I have seen some of those rifles, I did not know it was the first. I’m no history expert but I do do a little.
I don’t think a free float rail is absolutely necessary for a service rifle but these days it’s dumb not to have one, imho!
if I were to own any rifles they are all free float, or would be I should say. I don’t own any evil assault rifles
I really like the 605. I personally haven’t had any issues with reliability, but my barrel is a bit longer. Most of the parts on mine are original, including the Bolt Carrier (Colt pre-1964 slick chromed). Lower is NoDak repro partial fence.
As far as zeros and sighting goes, it of course has the full-length sight radius of a rifle and no real practical change in ballistics.
Speaking of fire control groups, they had two variants, the 605A and 605B. 605B had SAFE, AUTO, SEMI, BURST 4-way selector with a cutout under the selector lever so it could bypass the integral quarter sphere stops:
On the 300m zero: There was a different thought process in the 1950s when the Army took a radical departure from its previous, comprehensive rifle marksmanship program of the 1920s-late 1940s. The previous rifle marksmanship program involved a 2-week intensive shooting package with all kinds of ranges, stages of fire, and positional shooting. It included walking combat lanes with pop-out targets, shooting from ditches, windows, roofs, rubble piles, simulated blown-up walls, from behind log piles, and long range engagement of men and vehicles out to 500, 600, and 800yds.
With the advent of the nuclear era and nuclear-focus, someone figured we wouldn’t need riflemen that much anymore, other than the Fulda Gap and the Northwest Corridor of the Korean DMZ, so they dumbed everything down into what was called “Train Fire”. Train Fire was basically conscript-level marksmanship and qualification, but with a cool pop-up target range that went out to 300m.
It was totally defensive-oriented with 2 primary scenarios based on the overall strategy. US soldiers would be holed-up in their fighting positions, a last line of defense in the event of Soviet or North Korean APCs having penetrated our anti-vehicle defenses. As the motorized infantry dismounts would spill out and begin the final phase of their assault after echelons of indirect fire, they would be engaged by machine-guns and rifles from men in their fighting positions.
In the event of certain positions being overrun, soldiers would bound to their supplemental positions and engage from the prone position.
From all the research I’ve been able to do on the changes to the MTO&E and thinking behind Infantry tactics over the last century, this is where you find the "foxhole-supported" and “prone-unsupported” positions becoming the emphasis in the Army’s Train Fire. Gone were all the battle-focused lanes and 2-week marksmanship packages that actually prepared a rifleman for practical shooting with high round-counts and lots of professional instruction, coaching, and feedback.
Since rifle fire was seen as the last resort in an overall organization perspective (aside from being overrun and using personal defense weapons/bayonets/sidearms), it really covers that 300m-and-in distance. This could be why the bean-counters mandated the "25/300m” zero. If someone who has done more research than I have can provide more insight into that, I would be interested.

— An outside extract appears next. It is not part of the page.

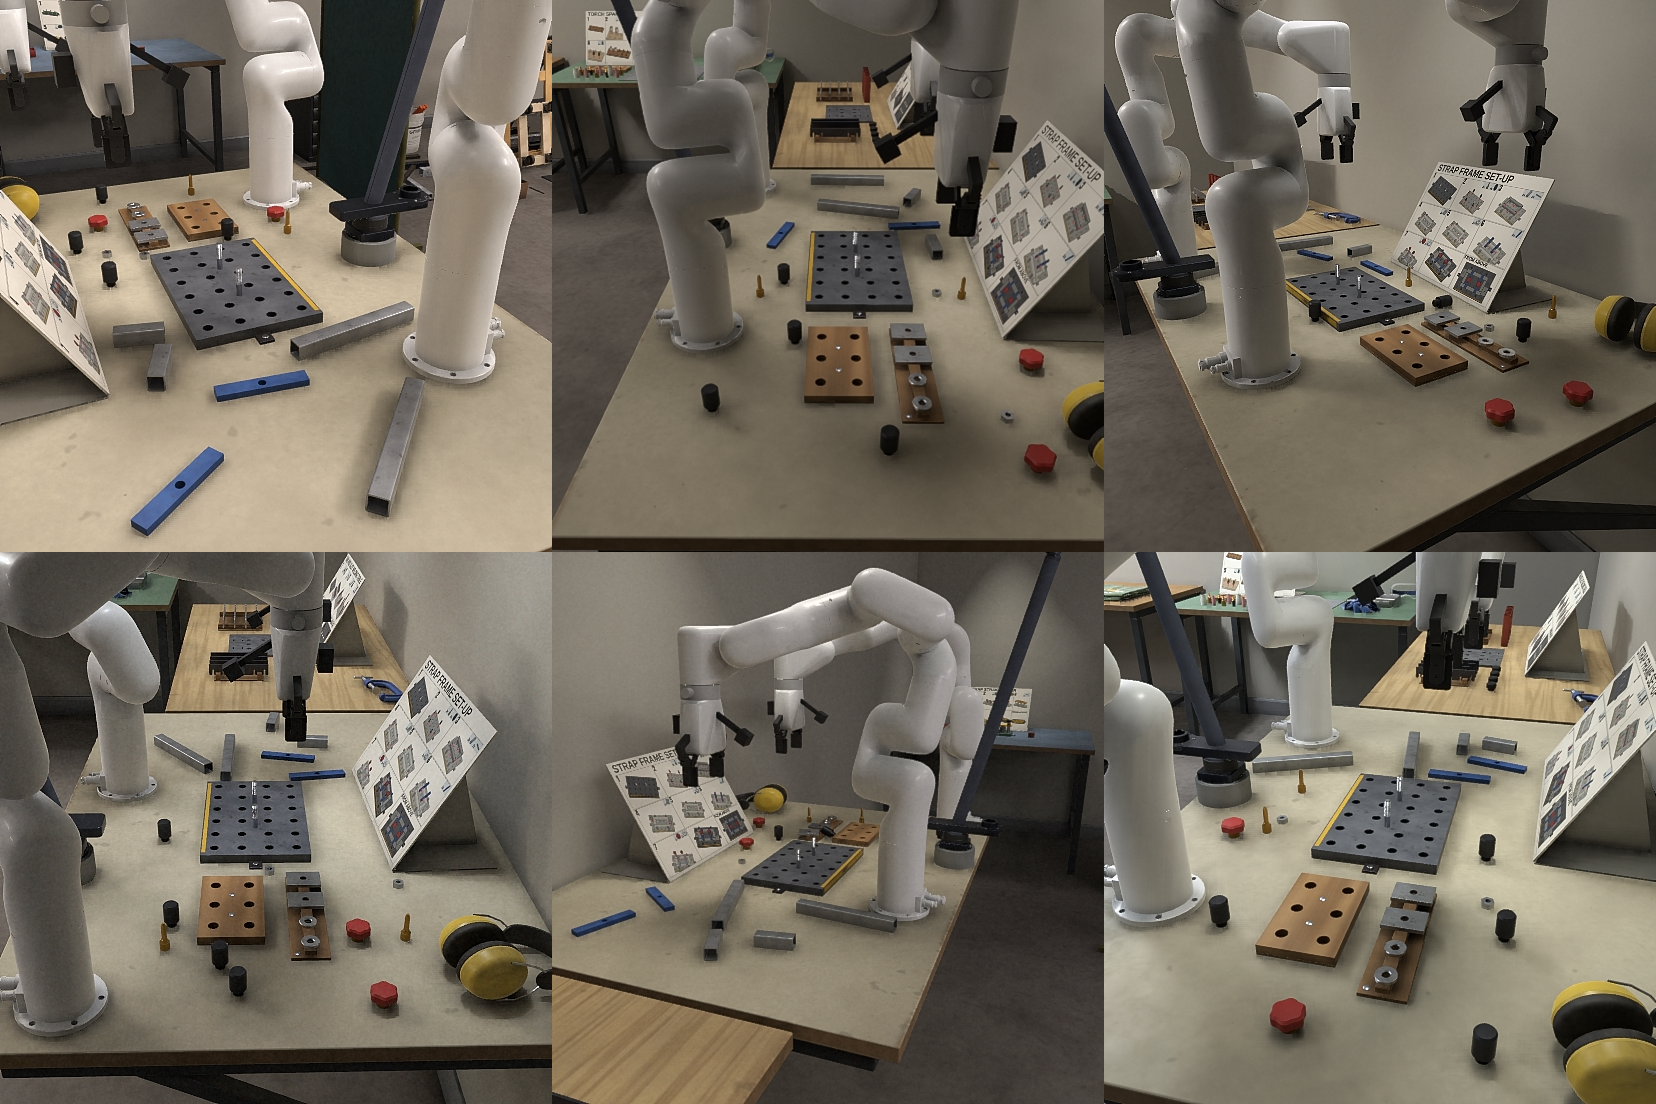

It does really invalidate the 25m zero from a practical perspective though, considering the types of conflicts we have fought, ever since the nuclear era forced out adversaries to use asymmetric wars, where riflemen go from inconsequential...to critical in effecting the strategy for dealing with a mix of insurgents, surrogates, some uniformed soldiers, and guerrillas. You really need marksmanship more than ever, but the US Army did the opposite and shut down that focus that was there in the Two Great Wars. Some trickled into Korea, but Train Fire really killed it from an organizational perspective, outside of the AMU and a few units.
This new Army Marksmanship training program with the positional shooting, mag changes, and more practical scenarios is a nice start. I’m not sure if they’re doing 2-week marksmanship packages though. Given the current weapons and optics, there is an opportunity to have a much better shooter who has a higher hit probability on select targets in a high civilian-populated environment, with minimal collateral effects.
The 25m and 36yd zeros are not ideal for that. They both increase errant shots that instead of going into the intended target, go somewhere else, including the local populace’s families, vehicles, homes, or friendly personnel. Something to think about that might be relevant here as well, God forbid.